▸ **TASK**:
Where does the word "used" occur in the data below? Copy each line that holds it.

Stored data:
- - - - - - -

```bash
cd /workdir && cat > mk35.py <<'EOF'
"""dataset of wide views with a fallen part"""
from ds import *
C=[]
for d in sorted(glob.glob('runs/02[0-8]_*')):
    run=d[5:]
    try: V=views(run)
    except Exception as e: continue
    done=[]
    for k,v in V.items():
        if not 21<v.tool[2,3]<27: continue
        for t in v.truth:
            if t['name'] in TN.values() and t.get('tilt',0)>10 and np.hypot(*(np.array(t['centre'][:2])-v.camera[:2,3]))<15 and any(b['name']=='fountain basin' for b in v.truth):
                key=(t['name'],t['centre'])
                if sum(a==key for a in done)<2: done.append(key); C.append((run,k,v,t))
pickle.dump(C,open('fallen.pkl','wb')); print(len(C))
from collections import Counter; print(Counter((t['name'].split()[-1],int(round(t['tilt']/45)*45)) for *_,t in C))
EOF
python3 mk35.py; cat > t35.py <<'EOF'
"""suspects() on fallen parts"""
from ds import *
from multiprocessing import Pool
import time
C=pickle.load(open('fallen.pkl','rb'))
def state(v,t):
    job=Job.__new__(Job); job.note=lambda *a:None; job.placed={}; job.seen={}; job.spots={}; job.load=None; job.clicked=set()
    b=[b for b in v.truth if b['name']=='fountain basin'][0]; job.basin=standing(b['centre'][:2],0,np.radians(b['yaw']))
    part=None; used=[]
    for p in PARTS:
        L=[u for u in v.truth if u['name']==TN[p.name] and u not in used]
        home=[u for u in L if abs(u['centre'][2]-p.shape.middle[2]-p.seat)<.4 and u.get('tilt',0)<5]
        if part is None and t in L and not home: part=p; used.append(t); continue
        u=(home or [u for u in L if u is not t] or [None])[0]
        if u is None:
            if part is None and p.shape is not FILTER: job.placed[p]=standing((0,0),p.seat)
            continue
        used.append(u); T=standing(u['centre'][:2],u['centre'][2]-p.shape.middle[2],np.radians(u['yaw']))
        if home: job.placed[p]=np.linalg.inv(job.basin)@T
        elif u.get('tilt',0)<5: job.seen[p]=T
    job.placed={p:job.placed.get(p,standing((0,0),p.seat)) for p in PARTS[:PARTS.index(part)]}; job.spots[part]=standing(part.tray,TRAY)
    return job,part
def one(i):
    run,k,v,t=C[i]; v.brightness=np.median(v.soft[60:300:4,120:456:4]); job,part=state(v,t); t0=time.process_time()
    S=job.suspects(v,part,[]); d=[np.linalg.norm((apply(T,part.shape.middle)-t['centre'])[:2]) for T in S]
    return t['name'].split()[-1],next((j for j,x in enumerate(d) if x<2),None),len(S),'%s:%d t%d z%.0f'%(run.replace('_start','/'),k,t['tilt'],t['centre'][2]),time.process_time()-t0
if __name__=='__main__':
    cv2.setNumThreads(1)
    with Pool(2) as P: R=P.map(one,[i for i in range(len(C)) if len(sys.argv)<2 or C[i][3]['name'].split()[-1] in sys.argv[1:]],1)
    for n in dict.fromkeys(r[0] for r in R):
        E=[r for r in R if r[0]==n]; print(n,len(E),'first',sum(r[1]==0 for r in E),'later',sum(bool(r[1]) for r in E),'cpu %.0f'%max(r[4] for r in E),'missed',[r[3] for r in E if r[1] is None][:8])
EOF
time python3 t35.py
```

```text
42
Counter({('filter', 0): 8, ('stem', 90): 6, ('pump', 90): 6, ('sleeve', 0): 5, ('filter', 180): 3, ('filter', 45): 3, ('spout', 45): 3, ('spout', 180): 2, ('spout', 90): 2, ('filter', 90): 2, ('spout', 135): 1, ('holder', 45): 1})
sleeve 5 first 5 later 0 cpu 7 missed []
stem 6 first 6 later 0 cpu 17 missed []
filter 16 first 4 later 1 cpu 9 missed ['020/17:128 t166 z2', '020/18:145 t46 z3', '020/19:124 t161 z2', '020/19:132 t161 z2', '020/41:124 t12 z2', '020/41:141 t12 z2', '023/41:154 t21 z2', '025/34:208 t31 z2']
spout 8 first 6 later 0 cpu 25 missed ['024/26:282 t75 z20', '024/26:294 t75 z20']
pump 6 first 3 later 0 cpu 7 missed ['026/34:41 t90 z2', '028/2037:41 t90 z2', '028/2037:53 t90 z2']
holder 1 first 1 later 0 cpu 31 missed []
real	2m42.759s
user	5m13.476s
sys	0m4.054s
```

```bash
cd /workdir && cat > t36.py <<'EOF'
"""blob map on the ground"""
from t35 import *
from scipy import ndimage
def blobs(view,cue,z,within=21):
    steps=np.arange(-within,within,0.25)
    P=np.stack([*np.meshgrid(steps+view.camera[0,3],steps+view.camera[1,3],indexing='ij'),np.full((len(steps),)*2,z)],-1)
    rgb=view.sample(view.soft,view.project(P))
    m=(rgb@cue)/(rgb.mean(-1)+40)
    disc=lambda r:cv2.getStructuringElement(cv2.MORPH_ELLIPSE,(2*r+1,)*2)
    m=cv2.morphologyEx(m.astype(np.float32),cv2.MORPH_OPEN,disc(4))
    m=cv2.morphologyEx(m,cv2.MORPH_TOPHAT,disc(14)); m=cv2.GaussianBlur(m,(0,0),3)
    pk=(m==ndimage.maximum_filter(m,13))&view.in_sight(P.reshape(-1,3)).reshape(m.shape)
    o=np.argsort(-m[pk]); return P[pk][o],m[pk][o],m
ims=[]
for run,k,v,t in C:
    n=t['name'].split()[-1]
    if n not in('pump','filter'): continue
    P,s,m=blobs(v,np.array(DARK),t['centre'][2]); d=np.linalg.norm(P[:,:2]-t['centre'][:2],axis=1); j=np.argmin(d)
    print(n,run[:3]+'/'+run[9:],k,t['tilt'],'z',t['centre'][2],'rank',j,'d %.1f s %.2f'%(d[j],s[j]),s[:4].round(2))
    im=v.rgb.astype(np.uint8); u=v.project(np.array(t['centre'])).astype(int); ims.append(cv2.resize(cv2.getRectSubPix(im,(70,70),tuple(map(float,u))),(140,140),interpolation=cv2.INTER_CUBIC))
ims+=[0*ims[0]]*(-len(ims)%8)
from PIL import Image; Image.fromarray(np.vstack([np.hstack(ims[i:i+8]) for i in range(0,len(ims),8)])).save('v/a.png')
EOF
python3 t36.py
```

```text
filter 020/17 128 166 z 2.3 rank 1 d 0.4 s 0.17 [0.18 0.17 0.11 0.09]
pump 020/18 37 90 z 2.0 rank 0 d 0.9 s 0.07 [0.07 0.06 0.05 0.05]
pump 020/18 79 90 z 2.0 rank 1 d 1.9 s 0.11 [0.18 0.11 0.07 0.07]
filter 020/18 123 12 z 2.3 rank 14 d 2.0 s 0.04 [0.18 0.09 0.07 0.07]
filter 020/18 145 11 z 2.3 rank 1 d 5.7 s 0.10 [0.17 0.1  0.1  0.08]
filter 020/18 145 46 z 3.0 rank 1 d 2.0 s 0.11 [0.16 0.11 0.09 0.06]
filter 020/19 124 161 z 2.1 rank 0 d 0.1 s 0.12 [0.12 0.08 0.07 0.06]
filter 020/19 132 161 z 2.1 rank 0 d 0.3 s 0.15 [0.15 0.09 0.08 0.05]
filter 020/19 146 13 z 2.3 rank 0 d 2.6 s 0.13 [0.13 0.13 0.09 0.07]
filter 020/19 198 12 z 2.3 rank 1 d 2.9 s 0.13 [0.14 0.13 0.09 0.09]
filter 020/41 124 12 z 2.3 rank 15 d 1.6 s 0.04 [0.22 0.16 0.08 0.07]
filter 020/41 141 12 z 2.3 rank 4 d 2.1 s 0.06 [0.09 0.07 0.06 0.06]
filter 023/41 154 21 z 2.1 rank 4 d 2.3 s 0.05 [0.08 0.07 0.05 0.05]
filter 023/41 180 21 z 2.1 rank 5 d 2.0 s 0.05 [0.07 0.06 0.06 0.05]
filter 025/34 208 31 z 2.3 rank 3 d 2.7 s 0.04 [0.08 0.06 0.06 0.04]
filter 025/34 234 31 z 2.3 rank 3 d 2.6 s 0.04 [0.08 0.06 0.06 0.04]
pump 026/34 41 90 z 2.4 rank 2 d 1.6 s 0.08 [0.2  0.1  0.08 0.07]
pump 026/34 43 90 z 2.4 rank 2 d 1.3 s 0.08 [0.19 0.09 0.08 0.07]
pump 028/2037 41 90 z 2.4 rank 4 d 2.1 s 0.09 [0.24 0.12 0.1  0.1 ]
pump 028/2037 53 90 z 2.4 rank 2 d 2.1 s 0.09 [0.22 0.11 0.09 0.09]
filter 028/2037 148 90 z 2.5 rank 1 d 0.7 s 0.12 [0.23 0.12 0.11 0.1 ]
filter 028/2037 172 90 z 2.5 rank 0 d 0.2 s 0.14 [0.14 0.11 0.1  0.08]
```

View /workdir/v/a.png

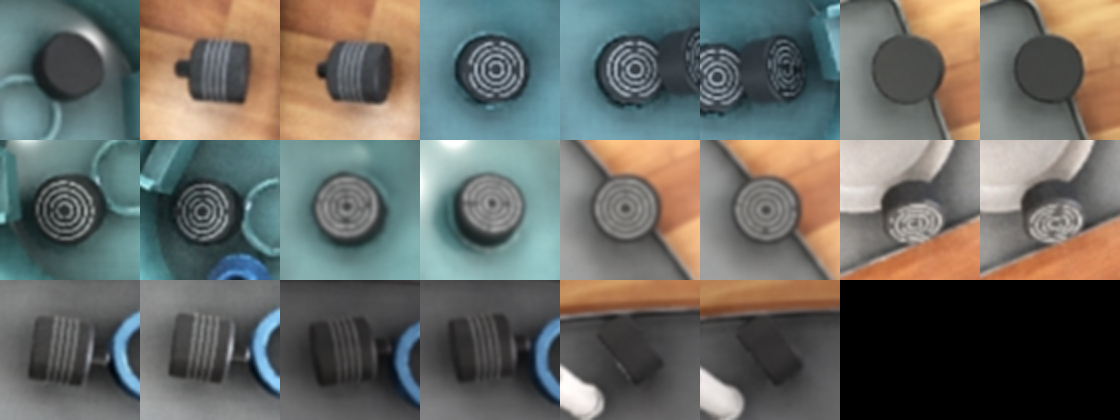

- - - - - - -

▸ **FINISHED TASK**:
    part=None; used=[]
        L=[u for u in v.truth if u['name']==TN[p.name] and u not in used]
        if part is None and t in L and not home: part=p; used.append(t); continue
        used.append(u); T=standing(u['centre'][:2],u['centre'][2]-p.shape.middle[2],np.radians(u['yaw']))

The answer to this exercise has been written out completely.